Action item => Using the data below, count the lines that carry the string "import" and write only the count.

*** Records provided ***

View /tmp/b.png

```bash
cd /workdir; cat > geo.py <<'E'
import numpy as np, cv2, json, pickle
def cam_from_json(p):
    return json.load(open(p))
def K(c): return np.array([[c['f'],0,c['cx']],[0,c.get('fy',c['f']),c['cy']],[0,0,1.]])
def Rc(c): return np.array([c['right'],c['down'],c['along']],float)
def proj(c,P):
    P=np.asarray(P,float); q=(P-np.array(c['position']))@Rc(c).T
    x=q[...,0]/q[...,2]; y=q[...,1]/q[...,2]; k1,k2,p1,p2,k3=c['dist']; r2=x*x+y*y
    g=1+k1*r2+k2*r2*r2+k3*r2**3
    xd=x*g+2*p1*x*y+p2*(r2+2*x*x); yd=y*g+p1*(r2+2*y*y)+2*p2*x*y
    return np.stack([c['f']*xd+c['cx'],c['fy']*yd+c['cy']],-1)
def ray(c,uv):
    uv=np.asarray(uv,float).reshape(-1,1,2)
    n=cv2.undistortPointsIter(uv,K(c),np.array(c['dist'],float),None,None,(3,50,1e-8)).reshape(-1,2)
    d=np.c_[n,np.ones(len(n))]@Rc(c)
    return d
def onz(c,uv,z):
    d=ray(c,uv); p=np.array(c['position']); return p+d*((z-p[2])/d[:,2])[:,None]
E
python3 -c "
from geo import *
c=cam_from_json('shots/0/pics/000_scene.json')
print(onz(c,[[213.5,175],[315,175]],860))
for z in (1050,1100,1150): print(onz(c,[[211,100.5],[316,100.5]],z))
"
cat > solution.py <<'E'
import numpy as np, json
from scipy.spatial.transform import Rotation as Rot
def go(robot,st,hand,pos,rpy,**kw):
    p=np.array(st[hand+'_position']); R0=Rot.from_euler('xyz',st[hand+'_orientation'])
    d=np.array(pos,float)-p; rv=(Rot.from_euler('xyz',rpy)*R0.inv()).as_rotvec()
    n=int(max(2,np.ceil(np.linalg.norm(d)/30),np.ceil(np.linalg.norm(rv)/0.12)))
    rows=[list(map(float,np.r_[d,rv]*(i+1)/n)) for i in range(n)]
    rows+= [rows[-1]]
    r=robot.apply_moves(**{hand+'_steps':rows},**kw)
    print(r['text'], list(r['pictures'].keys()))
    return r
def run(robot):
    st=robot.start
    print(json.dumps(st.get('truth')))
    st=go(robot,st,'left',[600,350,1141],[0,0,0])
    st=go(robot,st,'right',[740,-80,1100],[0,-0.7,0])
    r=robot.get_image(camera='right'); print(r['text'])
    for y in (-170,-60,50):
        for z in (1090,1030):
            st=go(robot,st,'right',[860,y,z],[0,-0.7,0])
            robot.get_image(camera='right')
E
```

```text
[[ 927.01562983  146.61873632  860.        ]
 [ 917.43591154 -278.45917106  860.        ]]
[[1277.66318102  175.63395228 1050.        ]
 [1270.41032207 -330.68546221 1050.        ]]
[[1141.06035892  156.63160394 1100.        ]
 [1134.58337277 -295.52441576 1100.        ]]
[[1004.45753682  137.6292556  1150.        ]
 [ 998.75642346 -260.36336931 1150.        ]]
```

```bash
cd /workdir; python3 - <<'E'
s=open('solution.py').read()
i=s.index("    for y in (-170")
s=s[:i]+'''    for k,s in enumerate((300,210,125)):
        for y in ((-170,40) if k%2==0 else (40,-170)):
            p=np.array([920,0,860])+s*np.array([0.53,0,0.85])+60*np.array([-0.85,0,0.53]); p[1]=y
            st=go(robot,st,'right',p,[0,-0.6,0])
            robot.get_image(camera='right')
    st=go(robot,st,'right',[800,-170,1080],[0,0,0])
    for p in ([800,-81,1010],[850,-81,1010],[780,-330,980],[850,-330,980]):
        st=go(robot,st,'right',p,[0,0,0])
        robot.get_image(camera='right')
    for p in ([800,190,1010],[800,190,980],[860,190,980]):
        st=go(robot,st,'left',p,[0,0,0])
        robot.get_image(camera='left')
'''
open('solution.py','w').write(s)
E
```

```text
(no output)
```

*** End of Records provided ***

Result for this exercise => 4